Revealing the mechanism driving magnetic resonance in STM

The central idea of EPR is that radiofrequency (rf) photons excite unpaired electrons to a higher-energy spin state, which can be probed experimentally. However, the direct excitation of the EPR species by the magnetic field components of the rf tunneling current is estimated to be negligible. Several EPR-STM excitation and detection mechanisms have been proposed, including modulation of the tunneling barrier by the rf electric field, breathing of the density of states mediated by spin-orbit coupling, spin torque due to tunneling electrons, and piezoelectric coupling of the rf electric field to the magnetic adatom. In the piezoelectric coupling mechanism, the oscillating electric field couples to the electric dipole of the EPR species and induces motions in the inhomogeneous magnetic field of the nearby magnetic STM tip leading to an effective oscillating magnetic field that drives the EPR transitions [1].

In our study [2], we compared the predictions of different EPR-STM models with an extensive EPR data set obtained for different tip-sample distances and strength of the oscillating electric field, effectively sampling the magnetic field gradient originating from the STM tip, see Figure (a).
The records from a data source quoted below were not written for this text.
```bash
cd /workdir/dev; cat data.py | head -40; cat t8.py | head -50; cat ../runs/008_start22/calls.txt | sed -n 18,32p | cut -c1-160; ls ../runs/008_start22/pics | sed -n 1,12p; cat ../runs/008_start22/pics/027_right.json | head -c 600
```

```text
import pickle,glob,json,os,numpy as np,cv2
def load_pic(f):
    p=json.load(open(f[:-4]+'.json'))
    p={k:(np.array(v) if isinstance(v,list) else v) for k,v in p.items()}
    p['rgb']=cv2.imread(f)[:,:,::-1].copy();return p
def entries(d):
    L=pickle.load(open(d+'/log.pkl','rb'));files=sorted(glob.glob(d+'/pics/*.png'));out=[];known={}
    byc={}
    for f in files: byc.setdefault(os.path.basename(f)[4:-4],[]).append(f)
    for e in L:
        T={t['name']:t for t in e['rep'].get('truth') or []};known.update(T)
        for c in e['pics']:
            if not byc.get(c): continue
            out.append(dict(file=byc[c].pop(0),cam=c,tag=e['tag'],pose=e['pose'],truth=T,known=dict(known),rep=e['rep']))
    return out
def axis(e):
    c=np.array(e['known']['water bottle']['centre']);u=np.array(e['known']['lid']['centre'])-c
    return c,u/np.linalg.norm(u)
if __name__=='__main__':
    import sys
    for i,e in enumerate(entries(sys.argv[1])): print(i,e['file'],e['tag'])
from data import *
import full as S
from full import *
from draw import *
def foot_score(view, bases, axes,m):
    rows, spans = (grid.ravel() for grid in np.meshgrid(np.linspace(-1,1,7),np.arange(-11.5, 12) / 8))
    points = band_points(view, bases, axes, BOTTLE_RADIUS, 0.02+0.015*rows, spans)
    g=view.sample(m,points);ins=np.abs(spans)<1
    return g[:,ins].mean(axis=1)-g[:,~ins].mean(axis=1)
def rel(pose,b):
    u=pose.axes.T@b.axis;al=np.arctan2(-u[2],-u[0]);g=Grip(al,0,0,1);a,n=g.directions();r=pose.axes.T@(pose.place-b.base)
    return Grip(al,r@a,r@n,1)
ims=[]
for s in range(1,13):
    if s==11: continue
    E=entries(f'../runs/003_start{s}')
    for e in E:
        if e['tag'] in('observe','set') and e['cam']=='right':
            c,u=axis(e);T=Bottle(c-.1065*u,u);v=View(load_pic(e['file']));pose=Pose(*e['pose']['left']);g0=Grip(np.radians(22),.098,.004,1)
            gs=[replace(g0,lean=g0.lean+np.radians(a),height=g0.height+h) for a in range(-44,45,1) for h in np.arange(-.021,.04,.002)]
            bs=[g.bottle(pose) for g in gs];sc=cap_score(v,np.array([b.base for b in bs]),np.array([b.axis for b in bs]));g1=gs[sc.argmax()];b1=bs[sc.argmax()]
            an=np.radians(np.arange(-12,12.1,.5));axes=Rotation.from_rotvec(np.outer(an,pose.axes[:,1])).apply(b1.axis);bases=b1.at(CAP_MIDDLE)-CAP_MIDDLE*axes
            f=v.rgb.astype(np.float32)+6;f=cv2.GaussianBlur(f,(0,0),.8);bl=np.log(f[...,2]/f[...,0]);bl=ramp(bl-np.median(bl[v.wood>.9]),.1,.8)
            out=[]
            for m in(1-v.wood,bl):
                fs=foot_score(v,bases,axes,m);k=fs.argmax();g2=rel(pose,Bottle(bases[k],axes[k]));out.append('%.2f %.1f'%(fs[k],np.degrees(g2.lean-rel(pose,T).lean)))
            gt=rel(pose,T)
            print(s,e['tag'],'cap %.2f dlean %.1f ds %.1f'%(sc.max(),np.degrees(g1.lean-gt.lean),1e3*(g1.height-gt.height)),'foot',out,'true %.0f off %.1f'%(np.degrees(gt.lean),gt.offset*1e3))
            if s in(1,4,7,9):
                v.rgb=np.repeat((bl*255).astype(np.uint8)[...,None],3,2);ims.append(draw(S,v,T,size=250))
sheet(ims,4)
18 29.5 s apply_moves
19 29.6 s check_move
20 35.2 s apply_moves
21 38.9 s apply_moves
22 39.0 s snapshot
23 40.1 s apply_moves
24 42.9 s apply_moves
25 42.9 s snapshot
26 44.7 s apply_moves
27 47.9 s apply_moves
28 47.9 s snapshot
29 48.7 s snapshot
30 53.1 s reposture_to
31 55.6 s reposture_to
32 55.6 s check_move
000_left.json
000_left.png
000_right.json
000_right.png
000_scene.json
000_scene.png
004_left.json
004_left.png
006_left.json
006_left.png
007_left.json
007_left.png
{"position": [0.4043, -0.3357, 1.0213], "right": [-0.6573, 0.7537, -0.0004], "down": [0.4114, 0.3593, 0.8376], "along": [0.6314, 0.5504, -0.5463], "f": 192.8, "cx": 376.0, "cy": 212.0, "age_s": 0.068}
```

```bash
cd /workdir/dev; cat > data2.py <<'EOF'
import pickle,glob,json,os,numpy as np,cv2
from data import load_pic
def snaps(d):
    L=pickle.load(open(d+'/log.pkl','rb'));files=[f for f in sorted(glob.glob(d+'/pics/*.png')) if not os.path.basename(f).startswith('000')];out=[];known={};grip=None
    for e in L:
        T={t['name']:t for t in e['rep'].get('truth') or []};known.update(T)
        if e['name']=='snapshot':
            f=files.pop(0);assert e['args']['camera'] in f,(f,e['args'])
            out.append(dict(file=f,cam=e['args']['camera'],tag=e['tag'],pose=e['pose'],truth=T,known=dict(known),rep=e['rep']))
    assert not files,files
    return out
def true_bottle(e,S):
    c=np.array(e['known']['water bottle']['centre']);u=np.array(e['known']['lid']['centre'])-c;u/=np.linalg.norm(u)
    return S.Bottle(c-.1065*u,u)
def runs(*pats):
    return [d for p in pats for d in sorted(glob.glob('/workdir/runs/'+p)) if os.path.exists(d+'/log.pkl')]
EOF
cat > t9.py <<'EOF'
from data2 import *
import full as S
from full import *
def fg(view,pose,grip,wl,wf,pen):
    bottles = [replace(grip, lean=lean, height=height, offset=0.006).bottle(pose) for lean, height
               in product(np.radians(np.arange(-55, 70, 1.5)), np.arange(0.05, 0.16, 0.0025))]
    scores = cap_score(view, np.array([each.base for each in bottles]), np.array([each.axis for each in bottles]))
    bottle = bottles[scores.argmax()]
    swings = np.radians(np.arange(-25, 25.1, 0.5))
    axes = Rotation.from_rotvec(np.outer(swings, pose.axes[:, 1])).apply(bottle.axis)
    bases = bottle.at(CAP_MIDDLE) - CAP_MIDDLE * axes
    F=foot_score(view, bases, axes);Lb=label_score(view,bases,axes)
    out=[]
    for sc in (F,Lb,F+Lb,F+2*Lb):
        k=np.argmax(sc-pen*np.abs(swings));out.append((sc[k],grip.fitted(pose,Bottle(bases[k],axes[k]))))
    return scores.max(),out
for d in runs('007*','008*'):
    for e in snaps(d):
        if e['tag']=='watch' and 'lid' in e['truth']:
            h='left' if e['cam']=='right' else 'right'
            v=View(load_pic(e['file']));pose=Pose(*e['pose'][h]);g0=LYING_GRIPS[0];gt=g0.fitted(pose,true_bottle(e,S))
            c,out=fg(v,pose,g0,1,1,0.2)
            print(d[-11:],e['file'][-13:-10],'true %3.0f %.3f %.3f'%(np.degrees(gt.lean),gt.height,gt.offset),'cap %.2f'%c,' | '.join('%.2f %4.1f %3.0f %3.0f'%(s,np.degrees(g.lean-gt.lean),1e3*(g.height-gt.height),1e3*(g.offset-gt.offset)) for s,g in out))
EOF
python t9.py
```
By calculating the displacement of the adatoms due to the electric field between tip and substrate (Figure b,c), we were able to estimate the Rabi rate of the EPR transitions (Figure (d), which we found in good agreement with the experiments. Our work supports quantitatively the piezoelectric coupling mechanism between tip and EPR species [1] and rules out a series of other mechanisms. Moreover, our model of the excitation process includes the precise orbital and spin degrees of freedom of the adatoms and revealed that Fe and TiH are driven by the longitudinal and transverse component of the oscillating magnetic field gradient, respectively. This finding has strong implications for the ability to drive and measure EPR in different EPR species on surfaces. Our model further predicts non-linear driving forces due to non-linearities in the relation between the electric field and the resulting displacements, which are very specific to the adatom species.